放課後の教室で、プレイヤーは机の上にケンタくんが自作した『ノートRPG~ライトの伝説~』を遊ぶことになります。ファミ通の記事には、架空の小学生クリエイター、中村ケンタくんのインタビューが載っています。そのインタビューによると、ケンタくんは小学4年生から作り始めて小学5年生になるまで、1年以上の期間をかけて完成させたそうです。10歳の小学生が1年かけて完成させた力作です。たしかに凄い。ノートに描かれたイラスト、ダンボールや石、電子工作と、手に入るものを駆使して作られたギミックの数々。小学生の情熱恐るべしのレベルです。だがしかし、このゲームの本当の凄さは、その先にあるものまで可視化していることです。言うても10歳児が作った手作りのRPGです。めちゃくちゃよくできてるけど、紙の上の絵空事。しかし描いてる当人の頭の中には、まるで自分がゲームの中にいるような感覚で描いているはず。作っているはずです。このゲームは、その想像力の部分まで完全に再現してあるのです。それも圧倒される密度で描かれています。プレイヤーはケンタくんが作り上げたライトの伝説の世界にダイブさせられるのです。加えて、ギミックから溢れるゲーム愛やマンガ愛。ほんとに芸が細かい。かつて自分が子供だった頃そうだったように、色んなゲームで遊び、アニメやマンガの世界を直球で受け止め、感動し、脳内で妄想した世界が広がります。さらに、そこに加わるアナログな文房具や小道具の数々が妄想にリアルを乗せて凄みを増してきます。構想15年制作期間9年は伊達じゃない。こういう世界が好きな者ほど、この情熱に打ちひしがれることでしょう。

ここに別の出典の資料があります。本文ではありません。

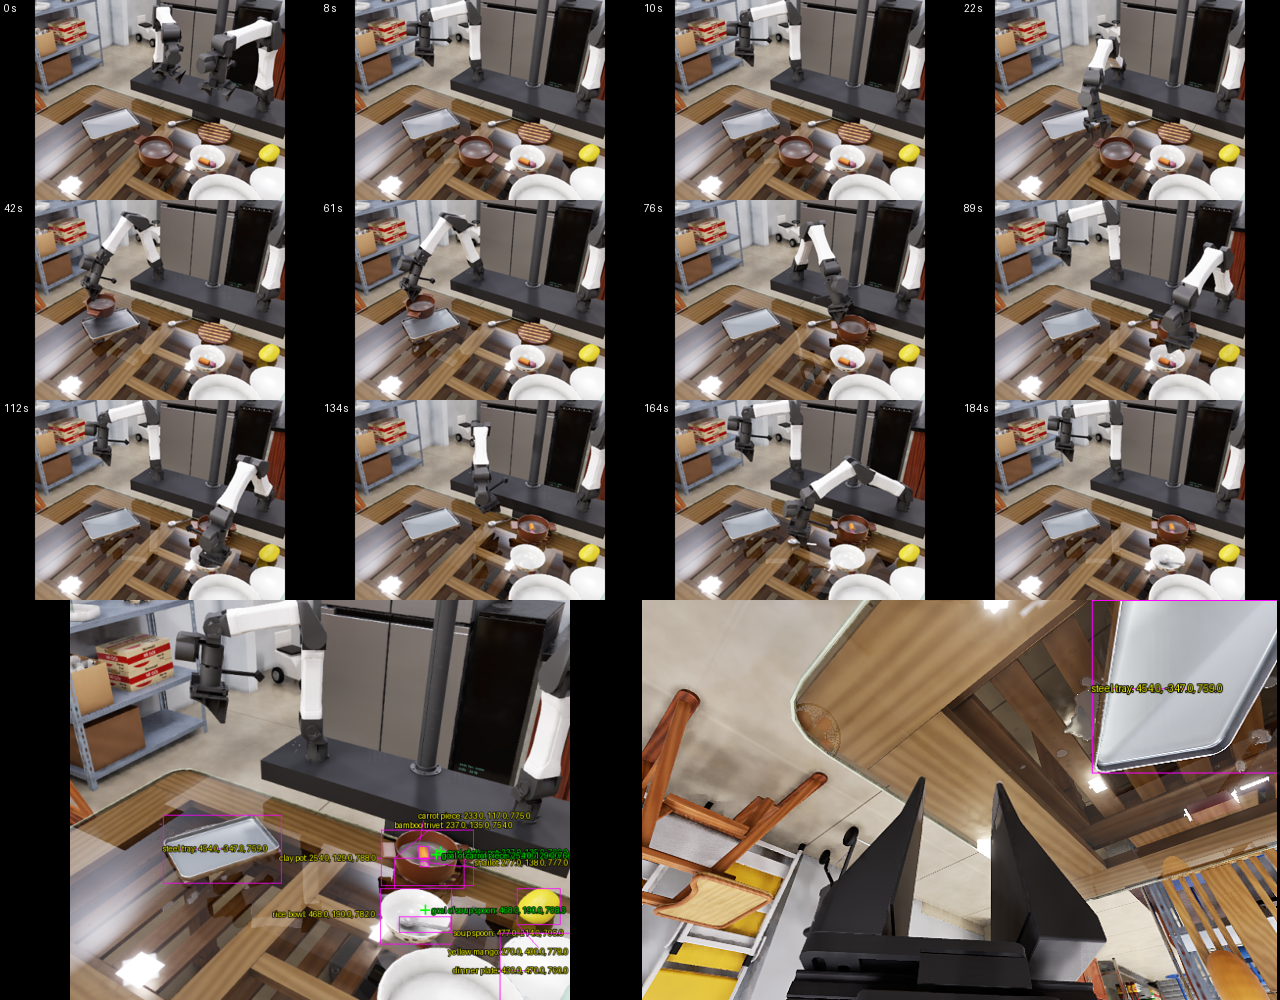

作り込みの熱量が凄まじいゲームなのですが、僕はこのゲーム最大の魅力は、ゲームマスターとしてのケンタくんの素晴らしさ、天才クリエイター中村ケンタくんから溢れ出る情熱と眩しさにあると思います。ゲームマスターとして、ケンタくんはプレイヤーを楽しませようと全力を注ぎます。その姿は、ゲームの進行とともに右上のウィンドウに表示されるのですが、ここにこのゲームの魅力が詰まっていると僕は考えます。すべての登場人物を、お面まで作って演じ分けるケンタくん。最初は次々と繰り広げられるデジタル技術を駆使して再現されたアナログ感溢れるギミックや、細かすぎる作り込みの数々に目を奪われがちですが、最後はケンタくんのマスターとしての熱演ぶりに夢中でした。ちょっとしたアクシデントもものともせず、それを好機として演出を書き換え、全力で進行していく。そんなケンタくんと共に、1週目は僕も小学生になった気分で存分に楽しみました。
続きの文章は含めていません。